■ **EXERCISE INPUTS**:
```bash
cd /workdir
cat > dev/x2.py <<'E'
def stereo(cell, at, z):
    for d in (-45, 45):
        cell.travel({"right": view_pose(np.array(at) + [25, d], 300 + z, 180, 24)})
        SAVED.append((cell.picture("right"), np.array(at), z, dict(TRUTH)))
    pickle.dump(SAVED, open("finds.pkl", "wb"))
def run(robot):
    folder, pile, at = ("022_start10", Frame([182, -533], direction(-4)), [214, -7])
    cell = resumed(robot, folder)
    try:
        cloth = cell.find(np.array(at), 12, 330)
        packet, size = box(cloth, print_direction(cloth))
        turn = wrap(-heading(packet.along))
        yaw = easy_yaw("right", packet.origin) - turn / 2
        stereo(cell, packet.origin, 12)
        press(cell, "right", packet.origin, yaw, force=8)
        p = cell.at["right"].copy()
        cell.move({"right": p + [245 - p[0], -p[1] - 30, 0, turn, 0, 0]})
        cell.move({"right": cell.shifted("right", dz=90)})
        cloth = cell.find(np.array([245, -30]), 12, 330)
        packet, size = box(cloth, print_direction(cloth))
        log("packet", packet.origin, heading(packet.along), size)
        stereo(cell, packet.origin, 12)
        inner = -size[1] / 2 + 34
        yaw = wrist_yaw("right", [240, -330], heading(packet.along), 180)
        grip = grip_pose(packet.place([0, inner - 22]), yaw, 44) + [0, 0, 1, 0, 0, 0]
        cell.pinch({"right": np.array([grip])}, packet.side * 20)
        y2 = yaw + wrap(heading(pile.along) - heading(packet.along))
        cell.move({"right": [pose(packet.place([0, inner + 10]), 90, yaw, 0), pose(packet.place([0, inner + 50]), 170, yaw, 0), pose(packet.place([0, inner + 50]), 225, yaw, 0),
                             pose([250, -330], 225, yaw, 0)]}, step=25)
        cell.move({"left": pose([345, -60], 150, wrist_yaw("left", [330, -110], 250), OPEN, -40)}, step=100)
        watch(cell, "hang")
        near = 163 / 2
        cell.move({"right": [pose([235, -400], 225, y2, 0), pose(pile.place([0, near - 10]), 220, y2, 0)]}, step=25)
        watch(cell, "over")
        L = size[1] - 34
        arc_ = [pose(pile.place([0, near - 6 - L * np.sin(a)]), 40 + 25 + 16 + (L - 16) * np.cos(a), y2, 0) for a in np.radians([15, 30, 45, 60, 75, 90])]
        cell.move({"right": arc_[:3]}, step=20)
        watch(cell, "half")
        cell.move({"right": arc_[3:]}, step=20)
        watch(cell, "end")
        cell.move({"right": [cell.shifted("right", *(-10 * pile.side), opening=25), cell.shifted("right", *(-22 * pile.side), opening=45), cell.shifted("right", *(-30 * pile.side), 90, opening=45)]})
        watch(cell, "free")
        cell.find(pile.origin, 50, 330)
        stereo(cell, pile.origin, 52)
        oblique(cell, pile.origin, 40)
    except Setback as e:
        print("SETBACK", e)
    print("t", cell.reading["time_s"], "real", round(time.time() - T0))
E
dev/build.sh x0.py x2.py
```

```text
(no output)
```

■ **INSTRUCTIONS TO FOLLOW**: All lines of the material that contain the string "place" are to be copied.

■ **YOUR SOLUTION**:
        grip = grip_pose(packet.place([0, inner - 22]), yaw, 44) + [0, 0, 1, 0, 0, 0]
        cell.move({"right": [pose(packet.place([0, inner + 10]), 90, yaw, 0), pose(packet.place([0, inner + 50]), 170, yaw, 0), pose(packet.place([0, inner + 50]), 225, yaw, 0),
        cell.move({"right": [pose([235, -400], 225, y2, 0), pose(pile.place([0, near - 10]), 220, y2, 0)]}, step=25)
        arc_ = [pose(pile.place([0, near - 6 - L * np.sin(a)]), 40 + 25 + 16 + (L - 16) * np.cos(a), y2, 0) for a in np.radians([15, 30, 45, 60, 75, 90])]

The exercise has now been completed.